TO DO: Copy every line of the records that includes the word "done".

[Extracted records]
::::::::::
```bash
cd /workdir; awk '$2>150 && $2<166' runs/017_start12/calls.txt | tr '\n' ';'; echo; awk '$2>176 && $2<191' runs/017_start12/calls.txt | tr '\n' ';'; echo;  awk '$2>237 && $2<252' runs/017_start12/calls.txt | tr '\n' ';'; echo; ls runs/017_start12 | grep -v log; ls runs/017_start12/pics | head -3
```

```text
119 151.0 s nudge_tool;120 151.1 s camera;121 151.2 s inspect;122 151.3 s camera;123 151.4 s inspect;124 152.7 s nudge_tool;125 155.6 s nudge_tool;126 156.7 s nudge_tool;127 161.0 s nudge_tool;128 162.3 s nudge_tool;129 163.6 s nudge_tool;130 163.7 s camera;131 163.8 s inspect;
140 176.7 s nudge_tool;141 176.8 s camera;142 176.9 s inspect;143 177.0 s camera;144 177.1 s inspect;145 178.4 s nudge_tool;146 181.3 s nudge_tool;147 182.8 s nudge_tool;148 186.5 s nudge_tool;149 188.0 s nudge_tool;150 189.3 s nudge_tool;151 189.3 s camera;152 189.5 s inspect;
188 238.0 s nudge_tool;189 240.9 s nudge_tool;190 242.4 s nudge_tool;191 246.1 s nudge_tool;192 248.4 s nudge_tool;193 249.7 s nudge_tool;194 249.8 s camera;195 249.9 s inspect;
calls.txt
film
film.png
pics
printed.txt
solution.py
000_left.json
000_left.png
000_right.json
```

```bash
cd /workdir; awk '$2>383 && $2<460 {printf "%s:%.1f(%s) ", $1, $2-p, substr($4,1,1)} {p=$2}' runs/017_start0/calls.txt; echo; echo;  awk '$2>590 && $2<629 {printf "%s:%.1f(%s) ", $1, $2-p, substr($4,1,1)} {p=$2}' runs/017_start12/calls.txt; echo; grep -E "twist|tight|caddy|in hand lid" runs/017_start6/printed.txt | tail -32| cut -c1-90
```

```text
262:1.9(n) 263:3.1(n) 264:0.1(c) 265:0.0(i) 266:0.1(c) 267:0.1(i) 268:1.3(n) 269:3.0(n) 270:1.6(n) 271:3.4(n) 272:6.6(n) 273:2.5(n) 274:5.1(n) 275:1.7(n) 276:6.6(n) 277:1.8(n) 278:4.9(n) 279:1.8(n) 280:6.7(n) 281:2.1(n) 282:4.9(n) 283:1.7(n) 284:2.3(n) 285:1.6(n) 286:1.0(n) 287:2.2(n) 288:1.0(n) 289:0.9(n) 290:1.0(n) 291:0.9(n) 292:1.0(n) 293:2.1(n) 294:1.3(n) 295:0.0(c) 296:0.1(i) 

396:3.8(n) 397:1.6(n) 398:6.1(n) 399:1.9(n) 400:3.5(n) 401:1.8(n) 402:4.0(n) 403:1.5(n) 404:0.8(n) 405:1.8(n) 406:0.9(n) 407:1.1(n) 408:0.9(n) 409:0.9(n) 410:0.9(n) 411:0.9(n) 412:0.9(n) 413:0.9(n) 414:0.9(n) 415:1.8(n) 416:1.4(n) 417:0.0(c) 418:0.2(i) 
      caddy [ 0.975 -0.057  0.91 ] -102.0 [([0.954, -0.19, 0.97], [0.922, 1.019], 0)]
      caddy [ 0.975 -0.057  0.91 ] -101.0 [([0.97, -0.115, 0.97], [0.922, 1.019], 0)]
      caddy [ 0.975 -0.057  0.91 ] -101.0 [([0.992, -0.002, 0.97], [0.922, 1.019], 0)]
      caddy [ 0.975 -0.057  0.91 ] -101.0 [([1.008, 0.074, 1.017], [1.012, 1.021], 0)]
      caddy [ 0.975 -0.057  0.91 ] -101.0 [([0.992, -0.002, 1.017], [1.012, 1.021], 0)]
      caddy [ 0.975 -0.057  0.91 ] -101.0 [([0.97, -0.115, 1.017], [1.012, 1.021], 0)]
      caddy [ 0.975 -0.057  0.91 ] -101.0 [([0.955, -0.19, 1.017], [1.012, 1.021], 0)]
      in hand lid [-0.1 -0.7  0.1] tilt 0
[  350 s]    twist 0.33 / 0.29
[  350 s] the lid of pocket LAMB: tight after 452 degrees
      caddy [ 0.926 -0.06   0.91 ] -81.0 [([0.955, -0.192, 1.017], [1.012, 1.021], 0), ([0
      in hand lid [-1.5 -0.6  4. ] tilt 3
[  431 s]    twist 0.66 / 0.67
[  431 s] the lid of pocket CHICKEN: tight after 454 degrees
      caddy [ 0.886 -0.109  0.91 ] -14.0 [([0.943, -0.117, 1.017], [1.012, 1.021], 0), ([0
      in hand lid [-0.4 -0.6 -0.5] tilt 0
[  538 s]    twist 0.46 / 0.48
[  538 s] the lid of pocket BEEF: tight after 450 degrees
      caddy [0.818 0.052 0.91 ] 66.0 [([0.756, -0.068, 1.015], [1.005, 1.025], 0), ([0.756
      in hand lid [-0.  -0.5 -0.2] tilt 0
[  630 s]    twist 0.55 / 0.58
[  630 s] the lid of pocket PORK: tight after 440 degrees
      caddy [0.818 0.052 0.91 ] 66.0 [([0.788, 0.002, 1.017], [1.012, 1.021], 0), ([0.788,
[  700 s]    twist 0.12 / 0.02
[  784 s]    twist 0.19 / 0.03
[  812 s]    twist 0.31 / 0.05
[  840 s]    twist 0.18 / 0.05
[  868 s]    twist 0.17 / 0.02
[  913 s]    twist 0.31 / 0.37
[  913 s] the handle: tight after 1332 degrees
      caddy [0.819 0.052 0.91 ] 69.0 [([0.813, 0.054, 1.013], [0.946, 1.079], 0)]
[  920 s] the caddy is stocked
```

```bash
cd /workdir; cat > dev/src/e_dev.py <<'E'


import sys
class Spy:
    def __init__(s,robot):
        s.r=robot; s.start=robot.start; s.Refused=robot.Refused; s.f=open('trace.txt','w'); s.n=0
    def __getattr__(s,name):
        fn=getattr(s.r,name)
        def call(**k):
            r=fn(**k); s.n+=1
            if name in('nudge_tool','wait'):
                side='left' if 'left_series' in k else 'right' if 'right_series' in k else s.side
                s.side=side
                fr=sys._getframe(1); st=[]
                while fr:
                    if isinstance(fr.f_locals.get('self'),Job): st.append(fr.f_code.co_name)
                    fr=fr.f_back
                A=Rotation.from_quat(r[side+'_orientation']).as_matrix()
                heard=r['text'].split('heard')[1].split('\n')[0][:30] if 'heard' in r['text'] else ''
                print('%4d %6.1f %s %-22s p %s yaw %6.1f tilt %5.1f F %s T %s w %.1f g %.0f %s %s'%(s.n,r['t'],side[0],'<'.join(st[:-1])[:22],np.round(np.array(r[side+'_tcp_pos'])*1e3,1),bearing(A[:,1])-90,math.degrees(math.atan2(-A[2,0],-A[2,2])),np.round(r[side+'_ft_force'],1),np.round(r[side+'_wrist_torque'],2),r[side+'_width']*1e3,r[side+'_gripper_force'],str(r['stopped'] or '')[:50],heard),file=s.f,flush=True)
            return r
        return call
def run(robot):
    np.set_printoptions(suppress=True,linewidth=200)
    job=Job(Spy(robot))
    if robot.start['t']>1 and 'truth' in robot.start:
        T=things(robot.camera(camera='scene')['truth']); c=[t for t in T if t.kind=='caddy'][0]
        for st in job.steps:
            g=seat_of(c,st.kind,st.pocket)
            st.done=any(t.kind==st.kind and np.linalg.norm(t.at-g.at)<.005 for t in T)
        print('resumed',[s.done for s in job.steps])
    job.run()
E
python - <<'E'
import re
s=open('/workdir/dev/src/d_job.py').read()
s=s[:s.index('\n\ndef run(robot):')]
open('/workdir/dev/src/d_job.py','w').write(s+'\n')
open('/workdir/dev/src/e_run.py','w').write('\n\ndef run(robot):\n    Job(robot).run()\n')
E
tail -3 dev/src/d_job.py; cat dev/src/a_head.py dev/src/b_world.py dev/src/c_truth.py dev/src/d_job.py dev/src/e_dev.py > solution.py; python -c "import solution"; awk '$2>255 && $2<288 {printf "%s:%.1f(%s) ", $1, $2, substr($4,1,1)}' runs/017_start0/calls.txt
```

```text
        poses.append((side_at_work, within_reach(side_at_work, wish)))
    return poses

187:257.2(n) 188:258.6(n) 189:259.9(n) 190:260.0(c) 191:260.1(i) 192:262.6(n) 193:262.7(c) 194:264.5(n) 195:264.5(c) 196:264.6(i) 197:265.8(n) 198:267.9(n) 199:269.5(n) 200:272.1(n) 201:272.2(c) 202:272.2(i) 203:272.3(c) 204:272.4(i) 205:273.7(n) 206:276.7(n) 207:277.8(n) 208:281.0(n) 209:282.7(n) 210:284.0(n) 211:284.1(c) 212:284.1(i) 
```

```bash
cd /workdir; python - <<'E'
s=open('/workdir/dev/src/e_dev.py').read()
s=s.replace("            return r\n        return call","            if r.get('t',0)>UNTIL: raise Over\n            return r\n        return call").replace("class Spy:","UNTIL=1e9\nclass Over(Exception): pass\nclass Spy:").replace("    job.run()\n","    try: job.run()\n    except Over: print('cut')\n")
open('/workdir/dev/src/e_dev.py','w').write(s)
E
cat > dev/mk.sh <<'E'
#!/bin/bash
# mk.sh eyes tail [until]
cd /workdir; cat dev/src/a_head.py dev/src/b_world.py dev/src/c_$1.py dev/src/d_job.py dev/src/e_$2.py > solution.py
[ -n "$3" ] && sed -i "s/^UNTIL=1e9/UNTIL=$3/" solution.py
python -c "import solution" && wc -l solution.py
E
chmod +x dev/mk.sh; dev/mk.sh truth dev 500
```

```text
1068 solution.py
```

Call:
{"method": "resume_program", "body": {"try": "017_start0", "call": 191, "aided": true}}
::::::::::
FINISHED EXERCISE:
            st.done=any(t.kind==st.kind and np.linalg.norm(t.at-g.at)<.005 for t in T)
        print('resumed',[s.done for s in job.steps])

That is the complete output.